Всего одна жизнь
Шрифт:
15
После нескольких дней с небом, заволоченным грязными тучами, с нудными дождями, утром неожиданно проглянуло солнце. В парке было сыро, но пропитанный острыми запахами увядающей зелени воздух наполнял тело бодростью, вытеснял из него тяжелую сонливость. Дежурство, на счастье, выдалось удивительно нетрудное, но все же он чертовски устал
Герман, сощурясь, поднял кверху лицо, подставил его слепящим солнечным лучам.
Мир был ярким, пахучим, полным звуков — пели где-то в поредевшей листве птицы, звенел и радостно громыхал рядом проспект. Герман хотел думать о реке, о стуке волны в борт, но, шагая по мягким шуршащим листьям, возвращался мыслями в палаты, видел человеческие лица. Это были лица оперированных в последние сутки больных. Вот братья Харитоновы. Их он запомнит на всю жизнь. Даже места в реанимационных палатах, на которых они сейчас лежат, запомнит, но другие лица он уже почти забыл, а что делал каждому из них — и вовсе не помнит. И все же мысли его были заняты только ими…
Герман усмехнулся растерянно и радостно. В накинутом поверх халата пальто он шел по пустынному желтеющему парку. У здания кухни стояла уже больничная полуторка с оцинкованным кузовом. Скоро повезут на отделения завтрак. И, как несколько дней назад, Герман вспомнил лошадь по прозвищу Фуня, которая когда-то — казалось, совсем еще недавно — развозила завтраки, обеды, ужины. Вспомнил жесткого, неумолимого Батю, цепко державшего в своих руках всю больницу и Федора Родионовича, да и его, Германа, тоже… «Я вас от себя не отпущу, — говорил им как-то Батя на больничном вечере, обхватив своими сильными руками за плечи. — Вот защитится Герман — доцентом сделаем. Крепкая будет кафедра. А, Федя?..»

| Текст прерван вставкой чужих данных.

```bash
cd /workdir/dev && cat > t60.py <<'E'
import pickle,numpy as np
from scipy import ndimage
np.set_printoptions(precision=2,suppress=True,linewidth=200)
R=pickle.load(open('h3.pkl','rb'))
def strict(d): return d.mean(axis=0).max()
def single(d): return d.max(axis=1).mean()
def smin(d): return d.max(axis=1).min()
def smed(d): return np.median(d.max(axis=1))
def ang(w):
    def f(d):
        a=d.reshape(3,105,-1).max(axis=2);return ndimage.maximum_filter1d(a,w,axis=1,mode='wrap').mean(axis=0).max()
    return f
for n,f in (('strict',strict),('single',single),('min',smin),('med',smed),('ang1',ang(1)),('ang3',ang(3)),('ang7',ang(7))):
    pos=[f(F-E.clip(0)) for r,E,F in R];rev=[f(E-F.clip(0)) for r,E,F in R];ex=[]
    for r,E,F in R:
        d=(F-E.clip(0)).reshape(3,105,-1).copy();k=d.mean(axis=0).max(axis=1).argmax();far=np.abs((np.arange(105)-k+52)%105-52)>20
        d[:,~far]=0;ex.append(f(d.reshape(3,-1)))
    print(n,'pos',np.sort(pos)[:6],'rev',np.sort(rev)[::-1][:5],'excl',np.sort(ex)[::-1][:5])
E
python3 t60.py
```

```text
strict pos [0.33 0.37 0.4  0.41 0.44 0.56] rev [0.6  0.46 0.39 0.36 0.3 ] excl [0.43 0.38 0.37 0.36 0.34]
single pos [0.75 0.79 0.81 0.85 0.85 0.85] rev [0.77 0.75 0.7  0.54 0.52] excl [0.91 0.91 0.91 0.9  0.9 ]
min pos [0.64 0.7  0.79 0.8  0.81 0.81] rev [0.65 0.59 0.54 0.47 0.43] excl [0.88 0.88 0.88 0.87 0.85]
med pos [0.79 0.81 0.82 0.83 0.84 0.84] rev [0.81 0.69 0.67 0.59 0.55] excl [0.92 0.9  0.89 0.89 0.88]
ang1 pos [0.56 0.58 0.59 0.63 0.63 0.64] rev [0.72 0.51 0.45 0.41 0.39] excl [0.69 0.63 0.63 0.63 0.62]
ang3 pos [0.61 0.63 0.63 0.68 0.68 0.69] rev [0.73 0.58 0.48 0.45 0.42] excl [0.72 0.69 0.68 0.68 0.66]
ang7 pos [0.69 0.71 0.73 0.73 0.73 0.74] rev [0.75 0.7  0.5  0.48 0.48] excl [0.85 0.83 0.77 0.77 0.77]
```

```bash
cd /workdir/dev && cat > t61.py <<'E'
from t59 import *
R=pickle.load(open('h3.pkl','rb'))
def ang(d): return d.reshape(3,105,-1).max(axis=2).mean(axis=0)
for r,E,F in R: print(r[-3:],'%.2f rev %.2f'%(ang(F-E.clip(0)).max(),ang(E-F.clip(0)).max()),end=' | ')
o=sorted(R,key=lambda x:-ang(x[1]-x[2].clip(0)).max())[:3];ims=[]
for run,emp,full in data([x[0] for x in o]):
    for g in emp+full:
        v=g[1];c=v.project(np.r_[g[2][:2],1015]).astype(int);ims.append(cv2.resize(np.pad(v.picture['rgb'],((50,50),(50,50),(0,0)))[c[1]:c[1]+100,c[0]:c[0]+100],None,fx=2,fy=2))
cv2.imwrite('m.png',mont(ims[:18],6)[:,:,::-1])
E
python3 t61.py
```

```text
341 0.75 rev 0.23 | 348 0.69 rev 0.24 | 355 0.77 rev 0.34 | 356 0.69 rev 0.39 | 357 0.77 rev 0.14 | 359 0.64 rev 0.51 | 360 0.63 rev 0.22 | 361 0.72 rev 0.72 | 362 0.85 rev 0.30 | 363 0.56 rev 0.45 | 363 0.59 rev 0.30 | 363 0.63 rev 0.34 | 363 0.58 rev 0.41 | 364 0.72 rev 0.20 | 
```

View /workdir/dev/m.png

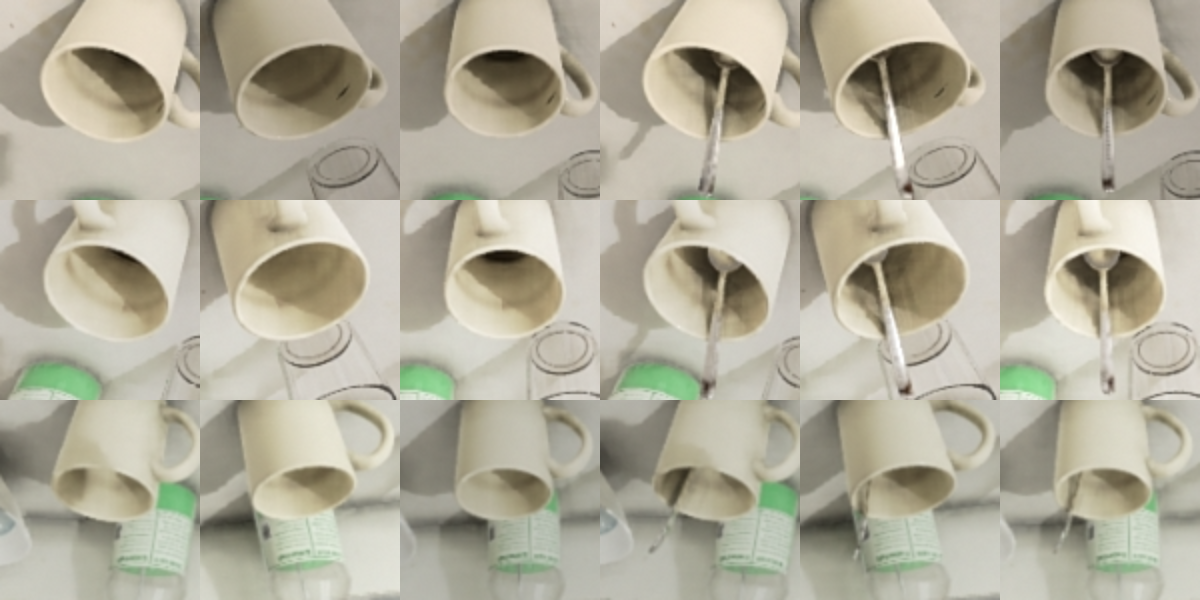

До оврага, за которым начинался пустырь и новостройки, Герман не дошел. Дожди превратили дорожки в этой части парка в труднопроходимые грязевые полосы. Возвращаясь к зданию больницы, Герман заметил на скамейке, затащенной больными в кусты, две фигуры. Женщина в светлом плаще и мужчина в больничной пижаме. Мужчина пил прямо из горлышка бутылки, запрокинув голову. Конечно, Власов…
На скамейке заметили врача, женщина поднялась, торопливо направилась к выходу из парка. Власов пытался ее удержать, смеясь, говорил что-то вслед.
— Вы же простудитесь, а в понедельник операция, — укоризненно сказал Герман, подходя к нему.
— Все будет нормально, Герман Васильевич.
Они вместе двинулись к больничному зданию.
— И если вы станете пить сразу после операции, то лучше ее не делать, — угрюмо заметил Герман.
— Не беспокойтесь, Герман Васильевич. А сегодня — повод. Ребенок у меня будет, сын. Борька.
Герман даже приостановился. Да, да, конечно, у такого вот Власова — только Борька!
— Теперь я от язвы избавлюсь обязательно. Семья обязывает… — Власов развел длинными руками. — Так что в деревню втроем поедем.
— Поздравляю, — сказал Герман. А сам уже думал, что тоже хочет сына, хорошо бы — Борьку…
Они молча шли к тяжелому серому зданию больницы. Высокие, устремленные кверху окна последнего этажа, и фронтон, независимо возвышающийся над желтыми вершинами деревьев, напоминали Герману загадочные дворцы — память далекого детства… Герман любил этот парк, и этот дом, и его жизнь, трудную, часто непонятную и противоречивую, — маленький яркий сколок человеческой жизни.